Mumbai, April 7 Non-banking finance companies, dedicated to financing infrastructure
projects, have moved the Reserve Bank of India to enlarge the pool of global lenders from
whom they can borrow. They have also sought elimination of the restrictive condition
whereby overseas lenders are required to have a direct exposure to infrastructure projects
amounting to three times of what is being lent to NBFCs.
NBFCs in the infrastructure financing space want the pool of overseas lenders, from
whom they can borrow, expanded to include reputed banks and bilateral financial
institutions so that they can source loans on favourable terms and conditions.
The big NBFC players in the infrastructure space include Infrastructure Development
Finance Company, SREI Infrastructure Finance, Power Finance Corporation and Rural
Electrification Corporation, among others.
ECB Restrictions
As per RBI's external commercial borrowings (ECBs) policy, sourcing of funds has been
restricted to multilateral/ regional financial institutions and government-owned financial
institutions.
Under the ECB policy, NBFCs can avail themselves of ECB up to $500 million per financial
year under the 'approval route' to finance import of equipments for leasing to infrastructure
projects in India.
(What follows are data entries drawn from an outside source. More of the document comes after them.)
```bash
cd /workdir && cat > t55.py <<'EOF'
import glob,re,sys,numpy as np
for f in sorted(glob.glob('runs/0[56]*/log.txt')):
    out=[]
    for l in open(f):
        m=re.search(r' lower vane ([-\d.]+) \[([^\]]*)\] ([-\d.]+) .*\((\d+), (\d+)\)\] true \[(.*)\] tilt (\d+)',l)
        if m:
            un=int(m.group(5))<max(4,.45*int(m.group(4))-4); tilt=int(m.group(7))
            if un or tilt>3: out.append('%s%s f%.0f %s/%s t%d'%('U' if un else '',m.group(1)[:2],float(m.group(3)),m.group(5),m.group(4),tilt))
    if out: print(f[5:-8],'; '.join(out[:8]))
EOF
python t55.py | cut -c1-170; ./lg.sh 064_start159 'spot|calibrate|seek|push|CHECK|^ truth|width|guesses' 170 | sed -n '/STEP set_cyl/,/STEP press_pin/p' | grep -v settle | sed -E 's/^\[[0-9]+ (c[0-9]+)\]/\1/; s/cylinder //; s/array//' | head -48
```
The average maturity of the borrowing should be five years. The
requirement of all-in-cost ceilings on ECB has been dispensed with until June 30, 2009.
Analysts say that the ECB policy encourages import of capital equipment by infrastructure
developers/financiers to the detriment of domestic capital goods manufacturers.
"As it is, very few lending agencies are willing to invest in the infrastructure sector in
emerging economies. Even if they do, they have their unique set of problems such as
lengthy appraisal process, pre-condition like sourcing of inputs from lending countries,
etc. This reduces the number of viable sourcing options for NBFCs," said a senior official
with a leading NBFC.
NBFCs want the twin conditions whereby overseas lenders, at all times, are required to
maintain the ratio of their direct lending to the infrastructure sector in India to their total
ECB lending to NBFCs at 3:1 and that Authorised Dealer Category - I banks should obtain
a certificate lenders to this effect, completely eliminated.
Smaller Players
"There are smaller regional/ bilateral financial institutions which do not have the
wherewithal to lend directly to infrastructure projects. They depend on domestic financial
intermediaries (FIs) who have the expertise in financing such projects. Hence, they prefer
to route their funds through local FIs for on-lending to small and medium infrastructure
Contd...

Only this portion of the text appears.